Un fin pansement blanc dissimule le haut de la pommette de Shatha Hammad. On devine un bleu sur l’arête de son nez. « J’ai cru que j’allais perdre mon œil », souffle la journaliste. Le 26 juin, elle couvre une manifestation à Ramallah, le siège de l’Autorité palestinienne (AP), en Cisjordanie. Des centaines de personnes sont réunies pour réclamer justice après qu’un activiste, Nizar Banat, a été tué lors de son interpellation par les forces de sécurité palestiniennes deux jours auparavant – vraisemblablement battu à mort. « Un homme, habillé en civil, a d’abord tenté de m’arracher mon téléphone portable et de m’attaquer. Il portait un masque pour ne pas qu’on le reconnaisse », raconte la Palestinienne de 32 ans, un voile violet encadrant son visage fatigué.
En face des manifestants, un groupe de soutiens du Fatah, le parti du président palestinien Mahmoud Abbas, et des membres des forces de sécurité font barrage. Ce jour-là, un homme est traîné sur plusieurs mètres, frappé à coups de pied et de pierre, alors que la foule tente de le retenir face au déchaînement de violence des partisans de l’AP. Shatha Hammad s’éloigne un peu ; elle est soudain touchée au visage par un projectile de gaz lacrymogène. Elle affirme avoir été visée sciemment, parce que journaliste.
Chape de plomb
Le lendemain, dimanche, « ils étaient environ 500 membres des forces de sécurité, si ce n’est plus, vêtus en civils, à attaquer les manifestants et à les frapper, armés de gaz lacrymogène et de bâtons », raconte la jeune femme. « D’ordinaire, l’Autorité palestinienne réprime puis elle essaie de se donner l’image d’une institution démocratique. On pensait donc qu’après ce qui s’était passé le jeudi, le samedi ils nous laisseraient l’espace pour exprimer notre colère. On a été surpris ! » Le 3 juillet, une autre manifestation s’est, elle, déroulée plutôt dans le calme, mais les accès au palais présidentiel ont été bouclés et certaines routes fermées pour empêcher l’arrivée de manifestants d’autres villes.
La militante palestinienne Shatha Hammad montre sur son téléphone une photo de la blessure dont elle a été victime lors d’une manifestation quelques jours plus tôt. A Silwad (Palestine), le 30 juin 2021. SAMAR HAZBOUN POUR « LE MONDE »
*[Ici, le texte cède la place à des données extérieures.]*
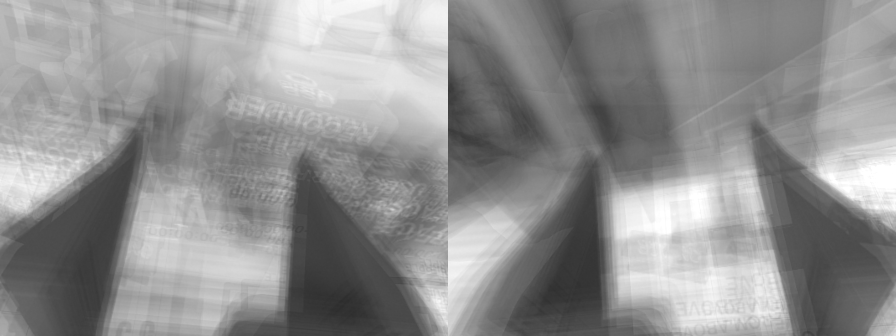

En parallèle, l’efficace chape de plomb instaurée par l’AP fonctionne à plein régime. Le pouvoir à Ramallah « n’a rien reconnu ni expliqué, c’est comme s’il ne s’était rien passé » après la répression des manifestations, s’indigne Shatha Hammad. Les institutions gardent le silence ; face à l’inaction de leur syndicat, certains journalistes ont fini par découper leur carte de presse, humiliés. Seul le ministre du travail, Nasri Abu Jaish, issu du Parti communiste, a présenté sa démission en réaction. L’appareil sécuritaire a nié toute implication : « Il n’y a pas de membres de la sécurité en civil. Pourquoi s’habilleraient-ils en civil ? » a ainsi déclaré à la radio leur porte-parole, Talal Dweikat.